Aiia Niha Ni'mah namanya, temanku yang satu ini jago banget buat puisi karya yang di buat oleh nya di kemudian.com cukup mumpuni. Salah satu karyanya adalah “lajang” sebuah cerita singkat, Karya yang patut untuk di acungi jempol, sebuah cerita singkat dalam satu waktu yang di kemas dengan balutan hiperbola yang indah, sebuah cerita yang membangkitkn imaji seseorang...
susunan kata yang cukup apik, membuat cerita ini muncul menjadi sebuah sajak dengan tema cerita yang cukup jelas. Walaupun tanpa sebuah prolog cerita ini mampu memberikan gambaran kita tentang isinya.

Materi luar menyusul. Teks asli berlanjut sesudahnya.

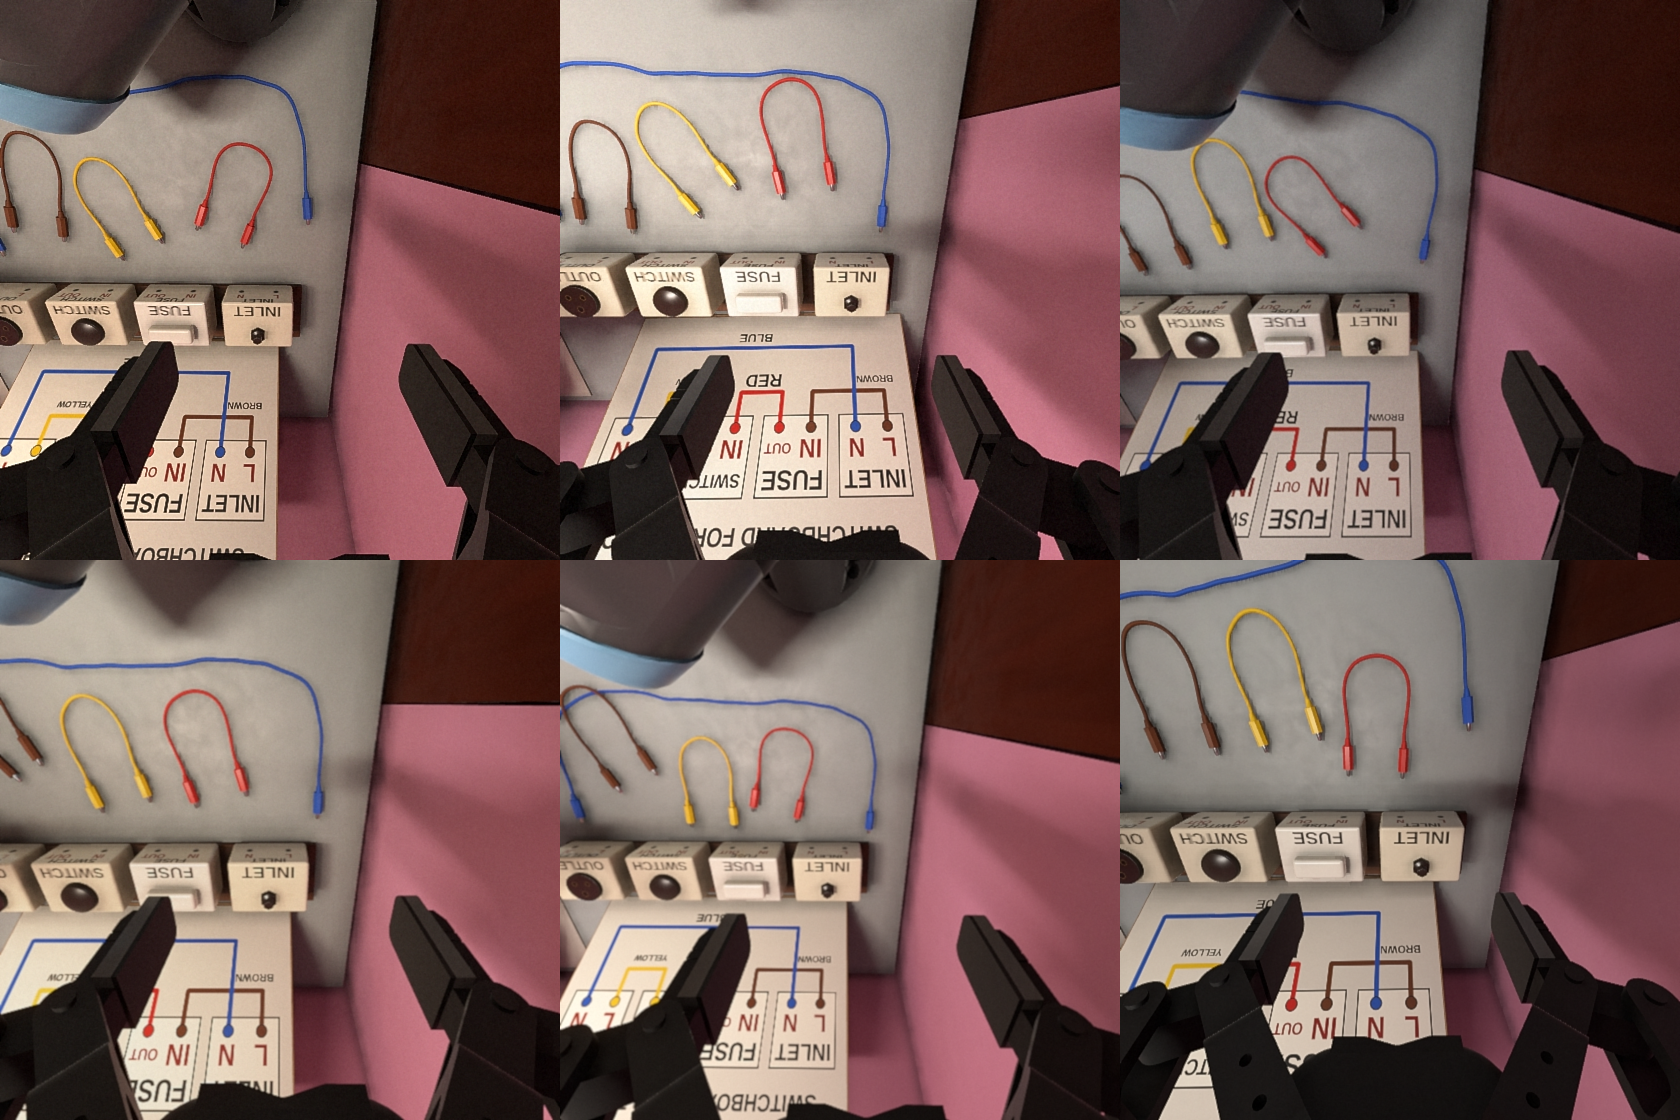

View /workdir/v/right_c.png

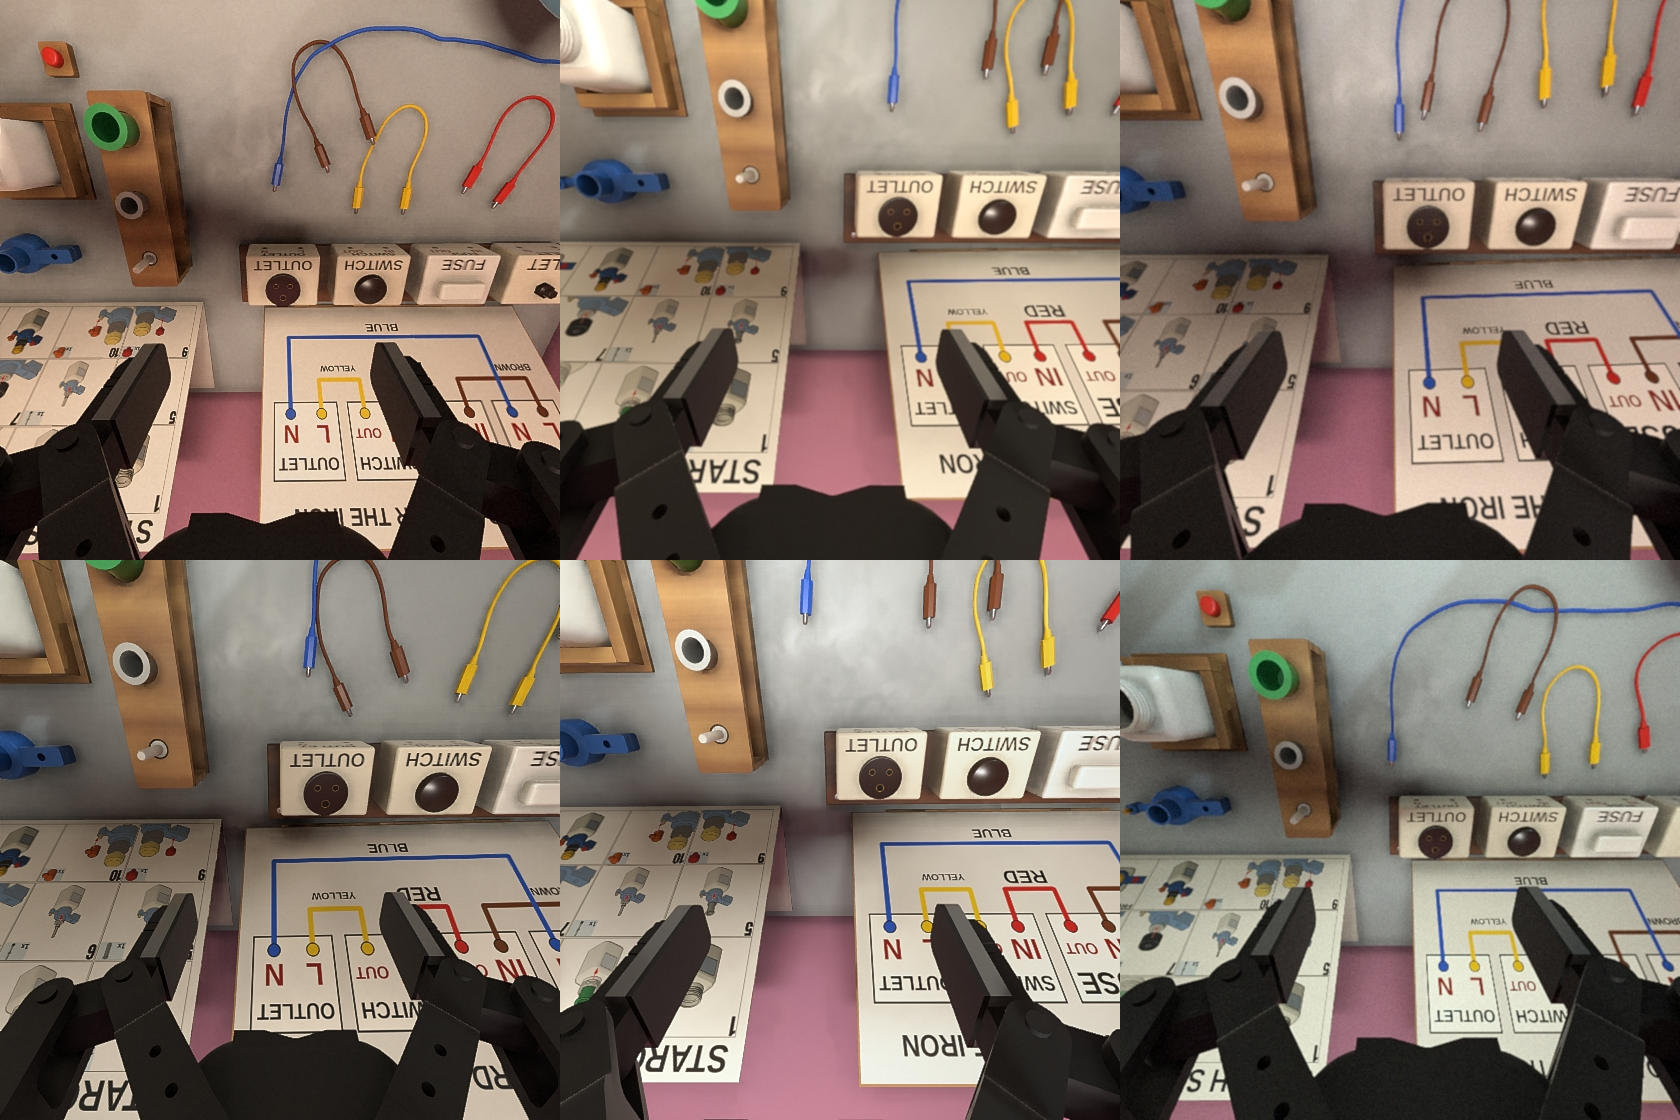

Mungkin jika kita membacanya akan terlihat seperti sebuah puisi yang begitu jelas isinya, tapi ini bukan sebuah puisi. Dan dengan ijin si penulis dan tanpa mengurangi serta merubah isinya saya persembahkan karyanya yang menurut saya patut untuk diperhitungkan...hehehehe (moga-moga ja loe bisa jadi)
Inilah karyanya yang berjudul “layang” :
Kekasih, aku hanya ingin kembali menyapamu lewat balutan kata-kata tak beratur dalam suratku ini. Tapi aku tak memaksamu untuk membacanya, sebab aku pun enggan mendapati dukamu kembali terangkat dan membumbung ke langit-langit kamar tidur. Tak apa-apa mulai nanti malam aku terpaksa tidur dalam posisi yang membelakangimu, karena dengan begitu tak ada linang air mataku yang merembes pada bantal dan membangunkan dengkur nyenyakmu. Namun tak perlu kau pedulikan ini. Toh, hati kita sepertinya sedang tak bisa toleransi.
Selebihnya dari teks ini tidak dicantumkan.